No biomarker has, therefore, established itself sufficiently to be of great help to clinicians in everyday clinical practice. As each biomarker has limited sensitivity and specificity, it may be interesting to combine several biomarkers [40, 41]; however, this hypothesis requires further study. A clinical study showed that the combination of aPTT waveform with PCT increased the specificity of the aPTT waveform in the diagnosis of sepsis [35]. Studies using panels of sepsis biomarkers have also provided encouraging results [4244]. The cost-effectiveness of all these methods must also be evaluated.

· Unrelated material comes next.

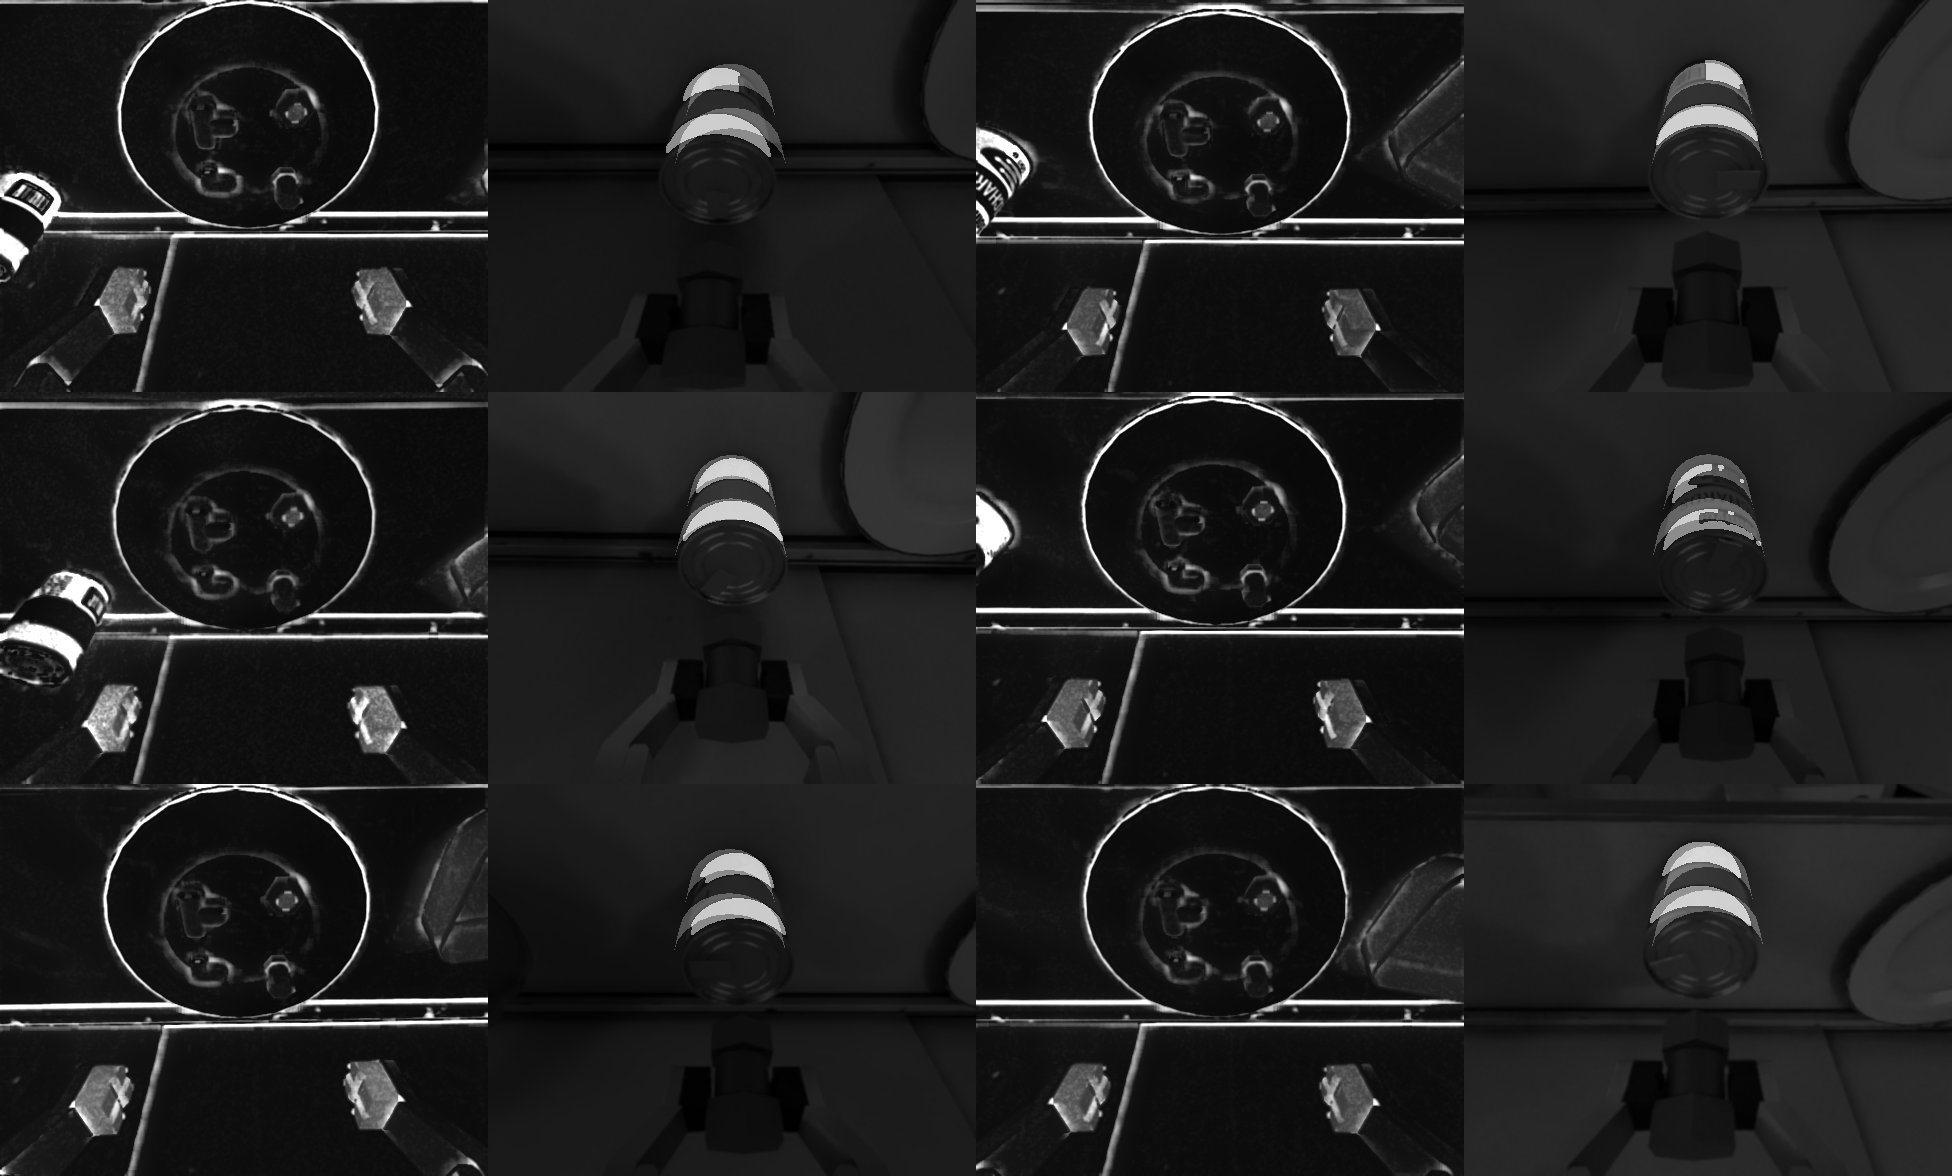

In this study, we tried to categorize the sepsis biomarkers according to their pathophysiological role in sepsis. A useful sepsis marker must not only help to identify or rule out sepsis, but it should also be able to be used to guide therapy. It has been shown that using PCT levels to guide therapy reduces antibiotic use and may be associated with improved outcomes [45, 46]. The use of novel therapies that modify the pathophysiological process of sepsis may also be guided by biomarkers [47, 48]. A study is underway to evaluate the value of protein C levels to guide the administration of activated protein C (clinicaltrials.gov identifier NCT00386425). In the future, sepsis biomarkers may help us administer these therapies to the right patient at the right time.

Conclusions

Our literature review indicates that there are many biomarkers that can be used in sepsis, but none has sufficient specificity or sensitivity to be routinely employed in clinical practice. PCT and CRP have been most widely used, but even these have limited abilities to distinguish sepsis from other inflammatory conditions or to predict outcome. In view of the complexity of the sepsis response, it is unlikely that a single ideal biomarker will ever be found. A combination of several sepsis biomarkers may be more effective, but this requires further evaluation.

Key messages

• More than 170 different biomarkers have been assessed for potential use in sepsis, more for prognosis than for diagnosis.

• None has sufficient specificity or sensitivity to be routinely employed in clinical practice.

• Combinations of several biomarkers may be more effective than single biomarkers, but this requires further evaluation.